Ask Slashdot: Which Router Firmware For Bandwidth Management?
First time accepted submitter DeathByLlama (2813725) writes "Years ago I made the switch from DD-WRT to Tomato firmware for my Linksys router. I lost a couple features, but gained one of the best QoS and bandwidth management systems I have seen on a router to date. Admins can see graphs of current and historical bandwidth usage by IP, set minimum and maximum bandwidth limits by IP range, setup QoS rules, and see and filter graphs and lists of current connections by usage, class or source/destination — all from an elegantly designed GUI. This has allowed me to easily and intelligently allocate and adjust my network's bandwidth; when there is a problem, I can see where it's coming from and create rules around it. I'm currently using the Toastman's VPN Tomato firmware, which has about everything that I would want, except for one key thing: support for ARM-based routers (only Broadcom is supported). I have seen other firmware projects being actively developed in the last few years, so in picking a new 802.11ac router, I need to decide whether Tomato support is a deal-breaker. With solid bandwidth management as a priority, what firmware would you recommend? Stock Asuswrt? Asuswrt-Merlin? OpenWRT? DD-WRT? Tomato? _____?"
toastman?
Aren't those builds really, really old?
If you're going to use tomatousb, use shibby.
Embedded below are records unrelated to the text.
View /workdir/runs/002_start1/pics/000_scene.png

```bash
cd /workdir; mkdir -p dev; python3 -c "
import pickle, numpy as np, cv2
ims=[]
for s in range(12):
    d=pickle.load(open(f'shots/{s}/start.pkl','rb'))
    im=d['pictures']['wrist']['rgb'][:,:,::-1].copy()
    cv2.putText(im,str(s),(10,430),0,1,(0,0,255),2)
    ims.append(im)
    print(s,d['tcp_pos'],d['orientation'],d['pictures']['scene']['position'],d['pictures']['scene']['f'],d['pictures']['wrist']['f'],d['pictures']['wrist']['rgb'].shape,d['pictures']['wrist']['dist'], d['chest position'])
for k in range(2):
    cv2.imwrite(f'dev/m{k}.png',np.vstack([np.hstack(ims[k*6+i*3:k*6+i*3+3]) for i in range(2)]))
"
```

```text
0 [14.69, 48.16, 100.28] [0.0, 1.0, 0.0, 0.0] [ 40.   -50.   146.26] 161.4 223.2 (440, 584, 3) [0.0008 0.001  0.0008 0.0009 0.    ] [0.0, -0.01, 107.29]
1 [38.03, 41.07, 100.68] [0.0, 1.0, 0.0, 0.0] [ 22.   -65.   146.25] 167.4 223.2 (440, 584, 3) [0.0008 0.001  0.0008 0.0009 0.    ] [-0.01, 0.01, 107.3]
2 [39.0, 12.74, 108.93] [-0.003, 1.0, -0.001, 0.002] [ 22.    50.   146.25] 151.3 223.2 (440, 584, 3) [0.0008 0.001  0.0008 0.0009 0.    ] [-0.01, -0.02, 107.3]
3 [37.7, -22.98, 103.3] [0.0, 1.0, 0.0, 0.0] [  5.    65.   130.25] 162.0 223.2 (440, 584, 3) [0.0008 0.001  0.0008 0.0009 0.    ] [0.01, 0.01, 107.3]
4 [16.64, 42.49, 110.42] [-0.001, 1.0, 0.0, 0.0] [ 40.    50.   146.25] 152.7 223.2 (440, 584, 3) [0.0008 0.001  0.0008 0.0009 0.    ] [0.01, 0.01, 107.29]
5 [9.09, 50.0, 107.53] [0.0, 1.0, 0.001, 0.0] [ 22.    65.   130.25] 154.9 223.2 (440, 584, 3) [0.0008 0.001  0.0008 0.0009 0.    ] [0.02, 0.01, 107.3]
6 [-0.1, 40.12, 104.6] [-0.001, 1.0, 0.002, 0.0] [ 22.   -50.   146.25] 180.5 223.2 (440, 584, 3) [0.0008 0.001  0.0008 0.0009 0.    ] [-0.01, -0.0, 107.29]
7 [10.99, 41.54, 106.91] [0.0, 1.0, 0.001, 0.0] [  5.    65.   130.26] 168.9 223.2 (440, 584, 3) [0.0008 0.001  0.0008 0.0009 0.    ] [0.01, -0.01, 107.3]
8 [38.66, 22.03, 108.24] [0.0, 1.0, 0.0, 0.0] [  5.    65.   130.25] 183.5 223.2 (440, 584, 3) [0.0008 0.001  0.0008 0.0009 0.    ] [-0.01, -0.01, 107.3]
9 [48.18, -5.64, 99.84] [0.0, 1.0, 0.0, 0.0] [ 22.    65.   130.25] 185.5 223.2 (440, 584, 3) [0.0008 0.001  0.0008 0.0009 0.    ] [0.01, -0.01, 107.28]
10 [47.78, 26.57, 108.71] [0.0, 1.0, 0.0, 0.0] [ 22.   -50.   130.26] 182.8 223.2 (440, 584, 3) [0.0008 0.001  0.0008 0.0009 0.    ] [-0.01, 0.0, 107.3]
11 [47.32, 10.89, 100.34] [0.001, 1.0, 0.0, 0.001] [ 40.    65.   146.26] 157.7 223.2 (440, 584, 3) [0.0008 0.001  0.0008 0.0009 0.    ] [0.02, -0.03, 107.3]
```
Use merlin if you want custom firmware as close to stock looking as possible.
OpenWRT Is a real linux distro with package mgmt that spun out from the DD-WRT project. DD-WRT is really designed around the wrt54g and never really broke away from that model. Tomato and some other projects are front ends to OpenWRT. I think all the movement these days in this space comes from OpenWRT.
In your haste to get FP, you missed the requirements in TFS.
I use pfSense extensively, but its bandwidth controls are not easy to use, and nobody would recommend deploying it on ARM in 2014.
My God, it's Full of Source!
OUTSIDE_IP=$(dig +short my.ip @outsideip.net)
You could give Gargoyle a try......
http://www.gargoyle-router.com...
Shibby recently announced an ARM branch of his tomato mod.
http://tomato.groov.pl/?p=590
The Shibby mod is fairly active, with updates every couple months. Use 117 for the OpenSSL heartbleed fix.
Personally I've been enjoying Mikrotik. I don't think it's in the range for you because I'm 98% sure you can't load it on your hardware (I have a RouterBoard-based router/AP) but it's been damn solid and gives me WAY more features that I really plan on using... If you plan on upgrading routers at some point I'd suggest looking at them.
Toastman Tomato, far and away. Tested DDWRT, Tomato, Asus-Merlin, stock Asus... none of them, except Toastman, did everything I needed (ipv6, dns, nat local redirect, upnp/nat-pmp, etc). Been using it for over 6 months, have never been happier with a home router. That said, pretty sure they haven't patched Heartbleed yet (supposed to be coming anytime).
The problem is all those consumer wifi+router deals tend to have kinda crap firmware. While there are, in theory, OSS alternatives they seem to be less than speedy with the updates and support for new hardware.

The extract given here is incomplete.